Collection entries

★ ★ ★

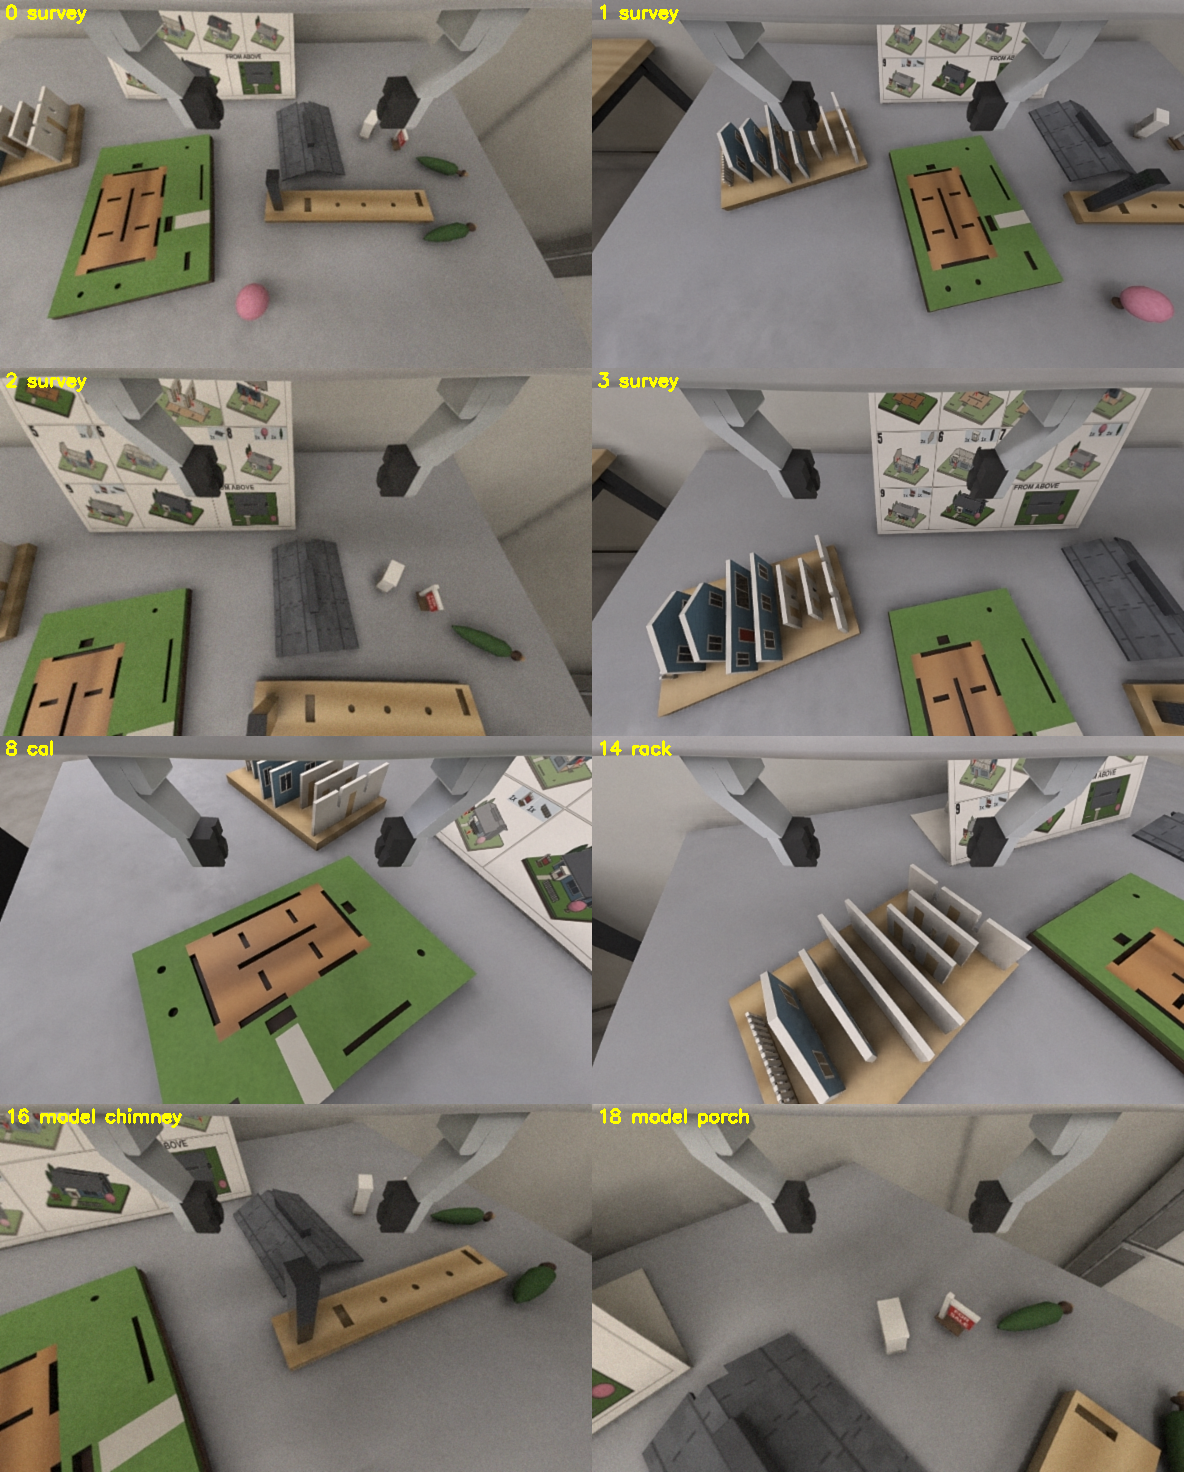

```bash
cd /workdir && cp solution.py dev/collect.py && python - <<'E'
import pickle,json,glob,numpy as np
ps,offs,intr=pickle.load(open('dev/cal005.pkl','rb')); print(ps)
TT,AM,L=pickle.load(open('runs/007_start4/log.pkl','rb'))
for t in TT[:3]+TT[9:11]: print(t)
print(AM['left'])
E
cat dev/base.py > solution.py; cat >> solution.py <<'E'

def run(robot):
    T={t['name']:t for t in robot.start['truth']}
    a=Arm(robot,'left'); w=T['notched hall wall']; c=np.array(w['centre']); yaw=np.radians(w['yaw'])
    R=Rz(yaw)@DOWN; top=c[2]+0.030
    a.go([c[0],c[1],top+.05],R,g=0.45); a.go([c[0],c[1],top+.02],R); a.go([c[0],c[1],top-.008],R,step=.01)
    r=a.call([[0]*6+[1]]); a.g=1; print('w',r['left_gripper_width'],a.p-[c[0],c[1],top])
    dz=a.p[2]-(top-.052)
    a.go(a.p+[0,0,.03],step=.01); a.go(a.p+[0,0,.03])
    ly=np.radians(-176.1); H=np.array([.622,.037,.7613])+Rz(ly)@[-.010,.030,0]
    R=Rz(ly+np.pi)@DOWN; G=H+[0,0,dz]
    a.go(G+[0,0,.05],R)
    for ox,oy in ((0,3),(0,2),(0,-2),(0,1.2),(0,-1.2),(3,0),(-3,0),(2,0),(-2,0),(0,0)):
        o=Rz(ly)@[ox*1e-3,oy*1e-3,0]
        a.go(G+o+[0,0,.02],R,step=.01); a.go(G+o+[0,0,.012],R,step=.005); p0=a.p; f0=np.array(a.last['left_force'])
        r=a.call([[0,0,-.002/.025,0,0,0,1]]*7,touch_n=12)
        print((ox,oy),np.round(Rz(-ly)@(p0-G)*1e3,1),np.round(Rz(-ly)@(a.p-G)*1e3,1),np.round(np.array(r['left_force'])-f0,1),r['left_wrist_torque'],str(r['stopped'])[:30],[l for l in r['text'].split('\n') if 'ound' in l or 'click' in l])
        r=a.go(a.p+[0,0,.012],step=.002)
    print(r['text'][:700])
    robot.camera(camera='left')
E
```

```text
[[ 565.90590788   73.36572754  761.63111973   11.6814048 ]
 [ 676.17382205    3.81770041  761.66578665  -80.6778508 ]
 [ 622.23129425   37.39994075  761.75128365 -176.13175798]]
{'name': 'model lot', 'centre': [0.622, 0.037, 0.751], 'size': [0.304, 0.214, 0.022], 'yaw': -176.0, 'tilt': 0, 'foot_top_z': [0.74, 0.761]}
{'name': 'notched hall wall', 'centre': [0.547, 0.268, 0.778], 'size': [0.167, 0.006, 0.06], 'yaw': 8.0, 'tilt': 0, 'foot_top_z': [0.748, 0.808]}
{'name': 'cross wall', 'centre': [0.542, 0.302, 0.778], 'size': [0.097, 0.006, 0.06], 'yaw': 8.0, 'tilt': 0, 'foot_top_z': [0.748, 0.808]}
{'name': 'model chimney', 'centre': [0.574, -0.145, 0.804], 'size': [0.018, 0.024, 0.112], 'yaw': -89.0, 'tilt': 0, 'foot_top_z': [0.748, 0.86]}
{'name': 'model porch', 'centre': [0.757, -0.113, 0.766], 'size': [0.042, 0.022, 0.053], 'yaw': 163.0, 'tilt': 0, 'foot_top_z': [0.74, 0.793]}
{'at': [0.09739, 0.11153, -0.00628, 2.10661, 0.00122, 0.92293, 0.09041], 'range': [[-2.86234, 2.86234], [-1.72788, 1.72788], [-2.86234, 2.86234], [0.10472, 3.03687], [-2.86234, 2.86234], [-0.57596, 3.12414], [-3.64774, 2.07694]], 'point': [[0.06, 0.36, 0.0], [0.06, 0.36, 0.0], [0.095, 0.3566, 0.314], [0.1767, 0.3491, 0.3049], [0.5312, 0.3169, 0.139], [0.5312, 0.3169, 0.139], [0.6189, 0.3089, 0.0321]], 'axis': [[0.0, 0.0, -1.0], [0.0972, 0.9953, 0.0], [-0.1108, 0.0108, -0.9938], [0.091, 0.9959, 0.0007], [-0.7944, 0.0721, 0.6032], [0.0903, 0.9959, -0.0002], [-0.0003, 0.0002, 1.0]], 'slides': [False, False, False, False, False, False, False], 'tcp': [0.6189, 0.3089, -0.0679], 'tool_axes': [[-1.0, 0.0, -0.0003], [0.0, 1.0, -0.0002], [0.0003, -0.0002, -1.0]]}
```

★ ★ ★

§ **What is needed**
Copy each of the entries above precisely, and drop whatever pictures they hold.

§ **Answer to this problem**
```bash
cd /workdir && cp solution.py dev/collect.py && python - <<'E'
import pickle,json,glob,numpy as np
ps,offs,intr=pickle.load(open('dev/cal005.pkl','rb')); print(ps)
TT,AM,L=pickle.load(open('runs/007_start4/log.pkl','rb'))
for t in TT[:3]+TT[9:11]: print(t)
print(AM['left'])
E
cat dev/base.py > solution.py; cat >> solution.py <<'E'

def run(robot):
    T={t['name']:t for t in robot.start['truth']}
    a=Arm(robot,'left'); w=T['notched hall wall']; c=np.array(w['centre']); yaw=np.radians(w['yaw'])
    R=Rz(yaw)@DOWN; top=c[2]+0.030
    a.go([c[0],c[1],top+.05],R,g=0.45); a.go([c[0],c[1],top+.02],R); a.go([c[0],c[1],top-.008],R,step=.01)
    r=a.call([[0]*6+[1]]); a.g=1; print('w',r['left_gripper_width'],a.p-[c[0],c[1],top])
    dz=a.p[2]-(top-.052)
    a.go(a.p+[0,0,.03],step=.01); a.go(a.p+[0,0,.03])
    ly=np.radians(-176.1); H=np.array([.622,.037,.7613])+Rz(ly)@[-.010,.030,0]
    R=Rz(ly+np.pi)@DOWN; G=H+[0,0,dz]
    a.go(G+[0,0,.05],R)
    for ox,oy in ((0,3),(0,2),(0,-2),(0,1.2),(0,-1.2),(3,0),(-3,0),(2,0),(-2,0),(0,0)):
        o=Rz(ly)@[ox*1e-3,oy*1e-3,0]
        a.go(G+o+[0,0,.02],R,step=.01); a.go(G+o+[0,0,.012],R,step=.005); p0=a.p; f0=np.array(a.last['left_force'])
        r=a.call([[0,0,-.002/.025,0,0,0,1]]*7,touch_n=12)
        print((ox,oy),np.round(Rz(-ly)@(p0-G)*1e3,1),np.round(Rz(-ly)@(a.p-G)*1e3,1),np.round(np.array(r['left_force'])-f0,1),r['left_wrist_torque'],str(r['stopped'])[:30],[l for l in r['text'].split('\n') if 'ound' in l or 'click' in l])
        r=a.go(a.p+[0,0,.012],step=.002)
    print(r['text'][:700])
    robot.camera(camera='left')
E
```

```text
[[ 565.90590788   73.36572754  761.63111973   11.6814048 ]
 [ 676.17382205    3.81770041  761.66578665  -80.6778508 ]
 [ 622.23129425   37.39994075  761.75128365 -176.13175798]]
{'name': 'model lot', 'centre': [0.622, 0.037, 0.751], 'size': [0.304, 0.214, 0.022], 'yaw': -176.0, 'tilt': 0, 'foot_top_z': [0.74, 0.761]}
{'name': 'notched hall wall', 'centre': [0.547, 0.268, 0.778], 'size': [0.167, 0.006, 0.06], 'yaw': 8.0, 'tilt': 0, 'foot_top_z': [0.748, 0.808]}
{'name': 'cross wall', 'centre': [0.542, 0.302, 0.778], 'size': [0.097, 0.006, 0.06], 'yaw': 8.0, 'tilt': 0, 'foot_top_z': [0.748, 0.808]}
{'name': 'model chimney', 'centre': [0.574, -0.145, 0.804], 'size': [0.018, 0.024, 0.112], 'yaw': -89.0, 'tilt': 0, 'foot_top_z': [0.748, 0.86]}
{'name': 'model porch', 'centre': [0.757, -0.113, 0.766], 'size': [0.042, 0.022, 0.053], 'yaw': 163.0, 'tilt': 0, 'foot_top_z': [0.74, 0.793]}
{'at': [0.09739, 0.11153, -0.00628, 2.10661, 0.00122, 0.92293, 0.09041], 'range': [[-2.86234, 2.86234], [-1.72788, 1.72788], [-2.86234, 2.86234], [0.10472, 3.03687], [-2.86234, 2.86234], [-0.57596, 3.12414], [-3.64774, 2.07694]], 'point': [[0.06, 0.36, 0.0], [0.06, 0.36, 0.0], [0.095, 0.3566, 0.314], [0.1767, 0.3491, 0.3049], [0.5312, 0.3169, 0.139], [0.5312, 0.3169, 0.139], [0.6189, 0.3089, 0.0321]], 'axis': [[0.0, 0.0, -1.0], [0.0972, 0.9953, 0.0], [-0.1108, 0.0108, -0.9938], [0.091, 0.9959, 0.0007], [-0.7944, 0.0721, 0.6032], [0.0903, 0.9959, -0.0002], [-0.0003, 0.0002, 1.0]], 'slides': [False, False, False, False, False, False, False], 'tcp': [0.6189, 0.3089, -0.0679], 'tool_axes': [[-1.0, 0.0, -0.0003], [0.0, 1.0, -0.0002], [0.0003, -0.0002, -1.0]]}
```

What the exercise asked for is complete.